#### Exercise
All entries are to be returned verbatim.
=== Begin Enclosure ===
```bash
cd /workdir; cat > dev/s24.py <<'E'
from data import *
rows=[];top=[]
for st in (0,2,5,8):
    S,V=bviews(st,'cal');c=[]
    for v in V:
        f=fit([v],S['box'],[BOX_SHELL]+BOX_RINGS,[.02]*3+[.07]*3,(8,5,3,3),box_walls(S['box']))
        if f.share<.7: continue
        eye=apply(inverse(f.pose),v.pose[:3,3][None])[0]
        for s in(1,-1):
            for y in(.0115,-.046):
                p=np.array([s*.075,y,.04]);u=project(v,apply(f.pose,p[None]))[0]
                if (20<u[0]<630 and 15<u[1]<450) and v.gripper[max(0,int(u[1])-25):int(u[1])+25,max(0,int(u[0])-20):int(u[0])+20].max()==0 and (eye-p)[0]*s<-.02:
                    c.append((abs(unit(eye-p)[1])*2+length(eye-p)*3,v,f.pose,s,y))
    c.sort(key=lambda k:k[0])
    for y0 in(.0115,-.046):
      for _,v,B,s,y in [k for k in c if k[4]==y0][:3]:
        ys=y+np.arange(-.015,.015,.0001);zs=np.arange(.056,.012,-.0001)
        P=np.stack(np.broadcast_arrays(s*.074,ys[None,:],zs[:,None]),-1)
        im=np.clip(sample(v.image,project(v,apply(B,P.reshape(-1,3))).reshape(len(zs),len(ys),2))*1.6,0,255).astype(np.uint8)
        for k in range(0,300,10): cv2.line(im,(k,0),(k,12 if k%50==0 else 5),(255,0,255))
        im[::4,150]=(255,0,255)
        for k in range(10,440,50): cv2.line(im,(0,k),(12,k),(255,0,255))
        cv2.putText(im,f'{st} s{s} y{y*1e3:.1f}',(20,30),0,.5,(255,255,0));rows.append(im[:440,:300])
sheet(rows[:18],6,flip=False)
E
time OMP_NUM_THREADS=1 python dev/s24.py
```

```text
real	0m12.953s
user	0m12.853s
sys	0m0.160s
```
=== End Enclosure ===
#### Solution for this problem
```bash
cd /workdir; cat > dev/s24.py <<'E'
from data import *
rows=[];top=[]
for st in (0,2,5,8):
    S,V=bviews(st,'cal');c=[]
    for v in V:
        f=fit([v],S['box'],[BOX_SHELL]+BOX_RINGS,[.02]*3+[.07]*3,(8,5,3,3),box_walls(S['box']))
        if f.share<.7: continue
        eye=apply(inverse(f.pose),v.pose[:3,3][None])[0]
        for s in(1,-1):
            for y in(.0115,-.046):
                p=np.array([s*.075,y,.04]);u=project(v,apply(f.pose,p[None]))[0]
                if (20<u[0]<630 and 15<u[1]<450) and v.gripper[max(0,int(u[1])-25):int(u[1])+25,max(0,int(u[0])-20):int(u[0])+20].max()==0 and (eye-p)[0]*s<-.02:
                    c.append((abs(unit(eye-p)[1])*2+length(eye-p)*3,v,f.pose,s,y))
    c.sort(key=lambda k:k[0])
    for y0 in(.0115,-.046):
      for _,v,B,s,y in [k for k in c if k[4]==y0][:3]:
        ys=y+np.arange(-.015,.015,.0001);zs=np.arange(.056,.012,-.0001)
        P=np.stack(np.broadcast_arrays(s*.074,ys[None,:],zs[:,None]),-1)
        im=np.clip(sample(v.image,project(v,apply(B,P.reshape(-1,3))).reshape(len(zs),len(ys),2))*1.6,0,255).astype(np.uint8)
        for k in range(0,300,10): cv2.line(im,(k,0),(k,12 if k%50==0 else 5),(255,0,255))
        im[::4,150]=(255,0,255)
        for k in range(10,440,50): cv2.line(im,(0,k),(12,k),(255,0,255))
        cv2.putText(im,f'{st} s{s} y{y*1e3:.1f}',(20,30),0,.5,(255,255,0));rows.append(im[:440,:300])
sheet(rows[:18],6,flip=False)
E
time OMP_NUM_THREADS=1 python dev/s24.py
```

```text
real	0m12.953s
user	0m12.853s
sys	0m0.160s
```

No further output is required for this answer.